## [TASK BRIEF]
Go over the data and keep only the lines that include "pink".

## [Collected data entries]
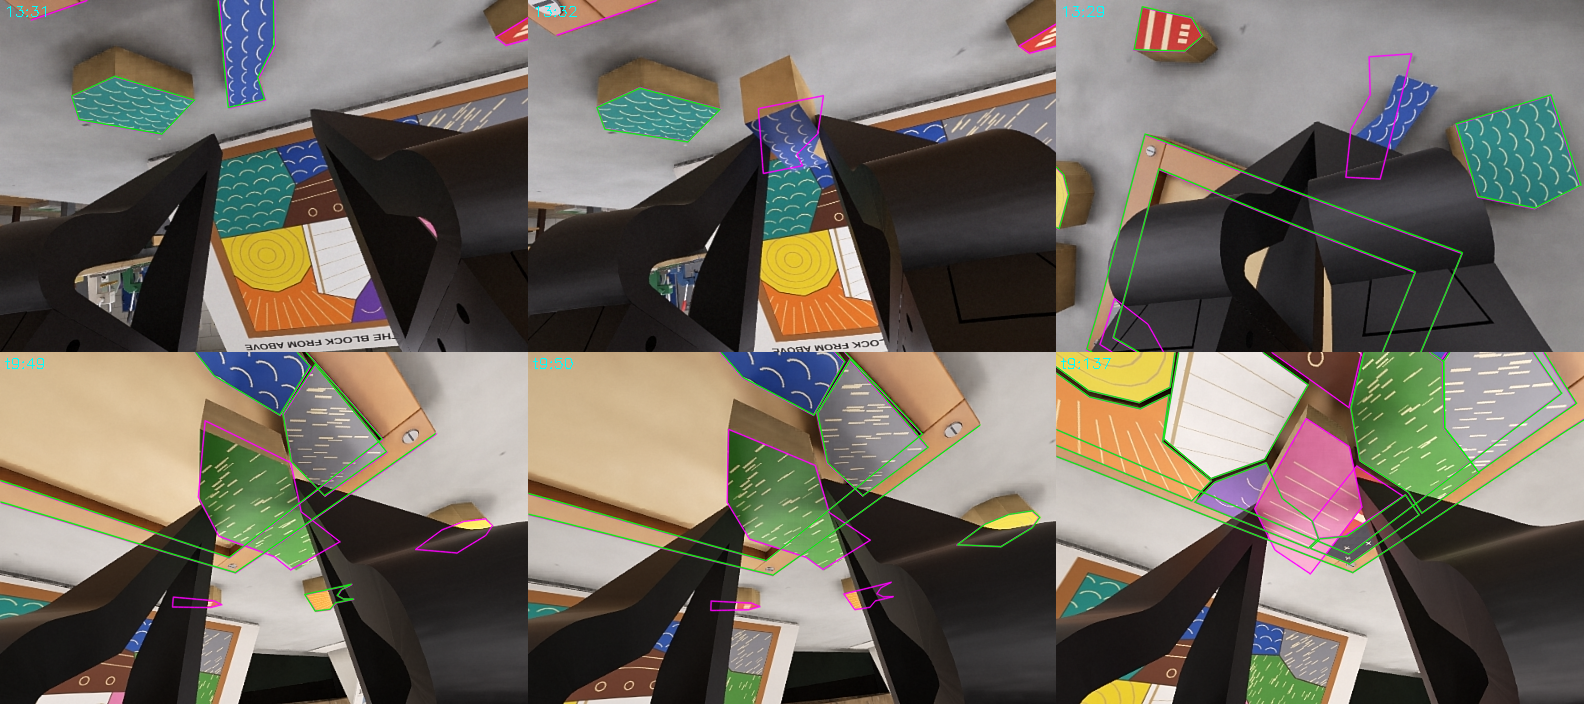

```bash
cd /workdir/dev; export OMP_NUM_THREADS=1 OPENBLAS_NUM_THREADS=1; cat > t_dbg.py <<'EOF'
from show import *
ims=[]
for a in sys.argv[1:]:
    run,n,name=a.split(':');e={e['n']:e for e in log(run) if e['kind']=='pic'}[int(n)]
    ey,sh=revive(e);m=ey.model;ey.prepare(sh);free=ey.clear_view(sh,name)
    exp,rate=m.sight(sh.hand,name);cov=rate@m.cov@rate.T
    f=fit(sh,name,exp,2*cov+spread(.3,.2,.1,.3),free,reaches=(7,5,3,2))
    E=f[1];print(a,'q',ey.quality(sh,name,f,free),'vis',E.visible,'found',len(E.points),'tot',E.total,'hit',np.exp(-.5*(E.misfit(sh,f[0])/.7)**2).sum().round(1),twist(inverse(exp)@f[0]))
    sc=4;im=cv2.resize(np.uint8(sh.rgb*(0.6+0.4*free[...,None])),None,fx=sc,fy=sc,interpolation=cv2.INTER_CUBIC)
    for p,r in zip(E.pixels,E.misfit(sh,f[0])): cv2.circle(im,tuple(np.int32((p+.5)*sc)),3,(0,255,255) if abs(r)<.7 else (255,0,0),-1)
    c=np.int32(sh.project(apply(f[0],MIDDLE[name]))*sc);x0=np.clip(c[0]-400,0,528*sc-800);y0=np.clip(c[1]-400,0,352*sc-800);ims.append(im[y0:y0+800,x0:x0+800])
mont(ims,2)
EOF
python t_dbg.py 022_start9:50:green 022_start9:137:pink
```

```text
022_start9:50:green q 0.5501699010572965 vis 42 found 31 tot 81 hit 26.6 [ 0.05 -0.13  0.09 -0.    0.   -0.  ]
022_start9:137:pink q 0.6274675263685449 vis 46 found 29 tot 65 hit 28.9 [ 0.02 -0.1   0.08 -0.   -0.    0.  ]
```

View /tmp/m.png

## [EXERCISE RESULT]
python t_dbg.py 022_start9:50:green 022_start9:137:pink
022_start9:137:pink q 0.6274675263685449 vis 46 found 29 tot 65 hit 28.9 [ 0.02 -0.1   0.08 -0.   -0.    0.  ]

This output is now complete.